Friday, June 26, 2009

Living Purgatory


"Blessed are those who are persecuted for righteousness’ sake, for theirs is the kingdom of heaven. Blessed are you when men revile you and persecute you and utter all kinds of evil against you falsely on my account. Rejoice and be glad, for your reward is great in heaven" (Matt 5:10-12)

Those who are seriously trying to live out the gospel and will not capitulate to the spirit of the world have every reason to expect persecution. It would be expected to meet with persecution from neighbors, co-workers, even family, but the place we would least expect this would be within our very own parishes. This is a most painful affliction indeed.
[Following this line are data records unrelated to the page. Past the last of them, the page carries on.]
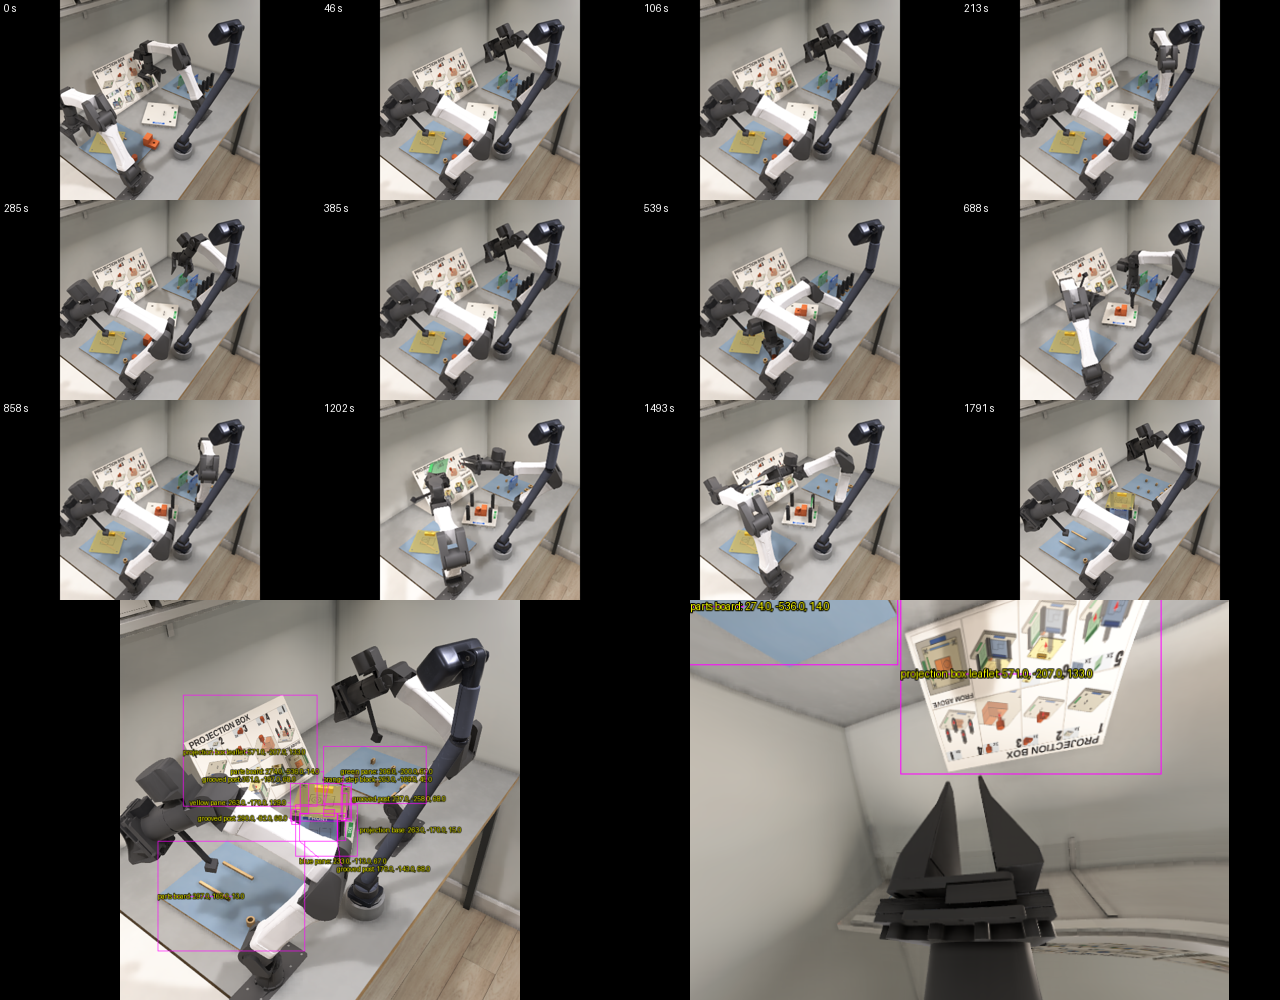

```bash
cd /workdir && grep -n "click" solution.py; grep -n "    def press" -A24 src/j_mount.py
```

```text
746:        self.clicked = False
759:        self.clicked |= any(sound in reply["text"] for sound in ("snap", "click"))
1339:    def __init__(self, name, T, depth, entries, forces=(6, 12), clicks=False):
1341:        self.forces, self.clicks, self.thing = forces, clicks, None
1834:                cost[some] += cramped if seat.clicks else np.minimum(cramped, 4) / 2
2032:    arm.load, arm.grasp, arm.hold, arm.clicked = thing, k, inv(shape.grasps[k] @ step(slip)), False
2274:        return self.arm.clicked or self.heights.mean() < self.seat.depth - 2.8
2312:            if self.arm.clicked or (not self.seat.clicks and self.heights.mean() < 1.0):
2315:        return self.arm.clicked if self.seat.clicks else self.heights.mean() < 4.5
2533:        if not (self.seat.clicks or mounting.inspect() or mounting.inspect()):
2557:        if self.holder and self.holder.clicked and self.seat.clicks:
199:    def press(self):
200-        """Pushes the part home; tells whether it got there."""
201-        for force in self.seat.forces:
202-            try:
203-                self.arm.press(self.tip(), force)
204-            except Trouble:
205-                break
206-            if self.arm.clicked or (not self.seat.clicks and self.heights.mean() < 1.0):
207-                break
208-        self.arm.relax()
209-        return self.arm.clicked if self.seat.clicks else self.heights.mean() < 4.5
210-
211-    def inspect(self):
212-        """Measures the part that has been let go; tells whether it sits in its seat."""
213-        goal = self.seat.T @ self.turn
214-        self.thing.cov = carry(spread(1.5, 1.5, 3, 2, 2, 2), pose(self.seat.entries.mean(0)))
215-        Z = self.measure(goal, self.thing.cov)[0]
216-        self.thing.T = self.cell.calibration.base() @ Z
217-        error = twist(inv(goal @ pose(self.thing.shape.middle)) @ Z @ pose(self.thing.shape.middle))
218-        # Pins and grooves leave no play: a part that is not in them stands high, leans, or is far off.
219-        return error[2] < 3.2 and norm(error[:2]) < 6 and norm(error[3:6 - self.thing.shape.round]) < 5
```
For where does one turn when their "heaven on earth" has become a living purgatory....or worse. Drive to another parish - 50, 100 or 150 miles? Stay and close your eyes tightly to the "innovations" thrust upon your weary soul? How does one close their ears? What of the scandal given to children? Stay and suffer with the Hidden Jesus? Change parishes? Stay? Go? Just because it valid does that mean we can do NOTHING that is beautiful? Nothing that is reverent?

O Lord, You once told Peter that one day he would be led where he did not want to go. Do Thou shepherd me Lord and save my ears and my eyes from all that offends Thee. Amen+

Thursday, June 25, 2009

The Narrow Gate

Virgin of Sorrows by Albrecht Durer
"Enter ye in at the narrow gate: for wide is the gate, and broad is the way that leadeth to destruction, and many there are who go in thereat. How narrow is the gate, and strait is the way that leadeth to life: and few there are that find it!" ~Matthew 7:13-14
How often we have heard these beautiful words of our Lord. How often we have heard that true devotion of Mary is the fastest, more sure, safest way to become closer to God? We need to turn to Mary, give her all of our selves, sparing nothing and place within her Immaculate Heart all our spiritual and temporal needs. It is within this sacred vessel that we shall oneday break upon the shores of salvation.
Dear Blessed Mother, I ask, wilt thou be for me
and my family the Narrow Gate which leads to Heaven?

Mary, Mother of Sorrows, Mother of God, be our salvation!

O Mater Dolorosa ~ Ora Pro Nobis! Amen+

Monday, June 22, 2009

Vengeance is Mine saith the Lord

( Photo credit)
Recently I had a dream that I saw a dump truck, or perhaps a garbage truck from far above. As it drove along, it looked like garbage was falling out from the back of it onto the road. As I came closer, I realized with horror that what was falling out were dismembered body parts of aborted babies. Then I looked at the ground and it was soaked thickly with blood, as far as my eye could see, the entire ground of the earth was soaked and flooded with dark, red blood.

This prayer I then uttered, or rather exclaimed to the Lord: "O Lord, is now the entire earth soaked with the blood of innocents? How it must cry to you for vengeance!"

How unfathomable is the mercy of the Lord that He would continue to send us rain, to grow our crops, to shine the sun upon us - even to allow us to continue to exist!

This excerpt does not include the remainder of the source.